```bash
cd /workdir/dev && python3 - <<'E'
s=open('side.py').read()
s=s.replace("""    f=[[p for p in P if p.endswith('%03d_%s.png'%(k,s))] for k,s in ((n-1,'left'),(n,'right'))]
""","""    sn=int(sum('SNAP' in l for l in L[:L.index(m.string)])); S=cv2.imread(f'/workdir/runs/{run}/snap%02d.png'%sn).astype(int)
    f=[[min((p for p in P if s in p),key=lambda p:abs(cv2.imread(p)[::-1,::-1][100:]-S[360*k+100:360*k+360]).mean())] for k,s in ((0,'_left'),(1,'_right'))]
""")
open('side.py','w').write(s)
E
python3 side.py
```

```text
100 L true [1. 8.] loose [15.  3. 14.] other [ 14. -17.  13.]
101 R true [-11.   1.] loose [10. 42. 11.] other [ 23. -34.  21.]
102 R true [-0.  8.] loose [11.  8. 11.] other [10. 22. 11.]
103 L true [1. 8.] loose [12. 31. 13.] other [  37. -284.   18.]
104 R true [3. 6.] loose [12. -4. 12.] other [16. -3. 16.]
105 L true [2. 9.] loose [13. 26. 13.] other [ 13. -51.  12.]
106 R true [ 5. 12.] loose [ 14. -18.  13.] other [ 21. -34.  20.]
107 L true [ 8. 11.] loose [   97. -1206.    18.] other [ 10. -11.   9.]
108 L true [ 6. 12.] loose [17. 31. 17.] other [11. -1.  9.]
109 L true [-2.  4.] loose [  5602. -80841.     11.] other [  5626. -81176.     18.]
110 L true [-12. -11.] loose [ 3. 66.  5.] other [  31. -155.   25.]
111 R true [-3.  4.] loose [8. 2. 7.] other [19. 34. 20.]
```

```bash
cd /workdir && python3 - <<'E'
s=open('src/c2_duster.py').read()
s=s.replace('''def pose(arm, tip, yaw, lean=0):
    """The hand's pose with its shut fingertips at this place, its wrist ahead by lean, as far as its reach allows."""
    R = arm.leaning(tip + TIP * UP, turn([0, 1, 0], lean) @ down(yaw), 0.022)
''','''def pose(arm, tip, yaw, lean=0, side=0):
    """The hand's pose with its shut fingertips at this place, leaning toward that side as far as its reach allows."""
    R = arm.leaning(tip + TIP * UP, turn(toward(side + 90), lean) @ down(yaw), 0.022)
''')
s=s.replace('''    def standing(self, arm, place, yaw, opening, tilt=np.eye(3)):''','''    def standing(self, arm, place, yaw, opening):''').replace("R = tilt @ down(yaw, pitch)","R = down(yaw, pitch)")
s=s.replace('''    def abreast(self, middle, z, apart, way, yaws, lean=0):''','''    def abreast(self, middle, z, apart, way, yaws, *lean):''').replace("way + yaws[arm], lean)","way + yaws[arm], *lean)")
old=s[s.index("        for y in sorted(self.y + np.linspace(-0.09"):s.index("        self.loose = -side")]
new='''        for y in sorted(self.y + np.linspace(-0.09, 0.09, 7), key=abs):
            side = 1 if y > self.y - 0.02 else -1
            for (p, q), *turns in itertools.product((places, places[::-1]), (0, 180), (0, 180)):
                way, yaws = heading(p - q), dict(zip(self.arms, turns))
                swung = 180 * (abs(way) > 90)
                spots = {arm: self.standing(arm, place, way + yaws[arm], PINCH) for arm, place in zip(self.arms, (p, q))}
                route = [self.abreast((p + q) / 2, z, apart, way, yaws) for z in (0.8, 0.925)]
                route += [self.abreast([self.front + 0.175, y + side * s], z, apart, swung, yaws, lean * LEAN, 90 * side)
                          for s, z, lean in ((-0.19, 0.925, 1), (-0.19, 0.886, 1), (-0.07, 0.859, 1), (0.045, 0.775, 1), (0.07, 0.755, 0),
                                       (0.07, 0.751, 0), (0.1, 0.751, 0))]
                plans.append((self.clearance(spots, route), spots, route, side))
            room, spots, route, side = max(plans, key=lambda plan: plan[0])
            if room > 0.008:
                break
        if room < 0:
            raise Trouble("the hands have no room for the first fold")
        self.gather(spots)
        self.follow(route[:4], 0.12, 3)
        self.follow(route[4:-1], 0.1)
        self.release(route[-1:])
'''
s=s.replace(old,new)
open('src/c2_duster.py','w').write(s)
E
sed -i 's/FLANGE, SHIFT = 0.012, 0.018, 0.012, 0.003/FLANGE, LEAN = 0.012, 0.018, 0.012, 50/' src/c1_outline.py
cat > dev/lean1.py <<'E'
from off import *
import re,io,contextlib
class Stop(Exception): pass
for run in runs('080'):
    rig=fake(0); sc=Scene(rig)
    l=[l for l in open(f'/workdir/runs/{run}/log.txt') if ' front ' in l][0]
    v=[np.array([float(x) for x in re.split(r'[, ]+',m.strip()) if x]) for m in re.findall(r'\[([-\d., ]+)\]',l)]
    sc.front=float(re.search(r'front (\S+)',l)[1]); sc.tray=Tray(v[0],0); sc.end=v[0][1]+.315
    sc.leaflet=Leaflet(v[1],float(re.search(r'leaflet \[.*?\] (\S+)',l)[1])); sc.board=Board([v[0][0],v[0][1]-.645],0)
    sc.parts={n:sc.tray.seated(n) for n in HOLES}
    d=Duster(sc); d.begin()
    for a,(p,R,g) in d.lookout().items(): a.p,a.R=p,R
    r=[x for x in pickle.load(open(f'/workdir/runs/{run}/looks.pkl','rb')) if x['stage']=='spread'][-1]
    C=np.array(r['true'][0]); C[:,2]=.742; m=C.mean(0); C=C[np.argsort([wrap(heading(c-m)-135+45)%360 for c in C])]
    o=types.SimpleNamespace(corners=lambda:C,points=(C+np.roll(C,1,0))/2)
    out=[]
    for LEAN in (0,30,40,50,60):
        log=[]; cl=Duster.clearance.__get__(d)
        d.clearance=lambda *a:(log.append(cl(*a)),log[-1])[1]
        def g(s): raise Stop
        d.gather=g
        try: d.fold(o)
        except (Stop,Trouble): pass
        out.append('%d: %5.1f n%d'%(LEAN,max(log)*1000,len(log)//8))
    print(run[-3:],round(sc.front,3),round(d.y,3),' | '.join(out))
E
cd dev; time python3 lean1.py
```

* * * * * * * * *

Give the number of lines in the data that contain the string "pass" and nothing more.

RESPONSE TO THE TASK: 2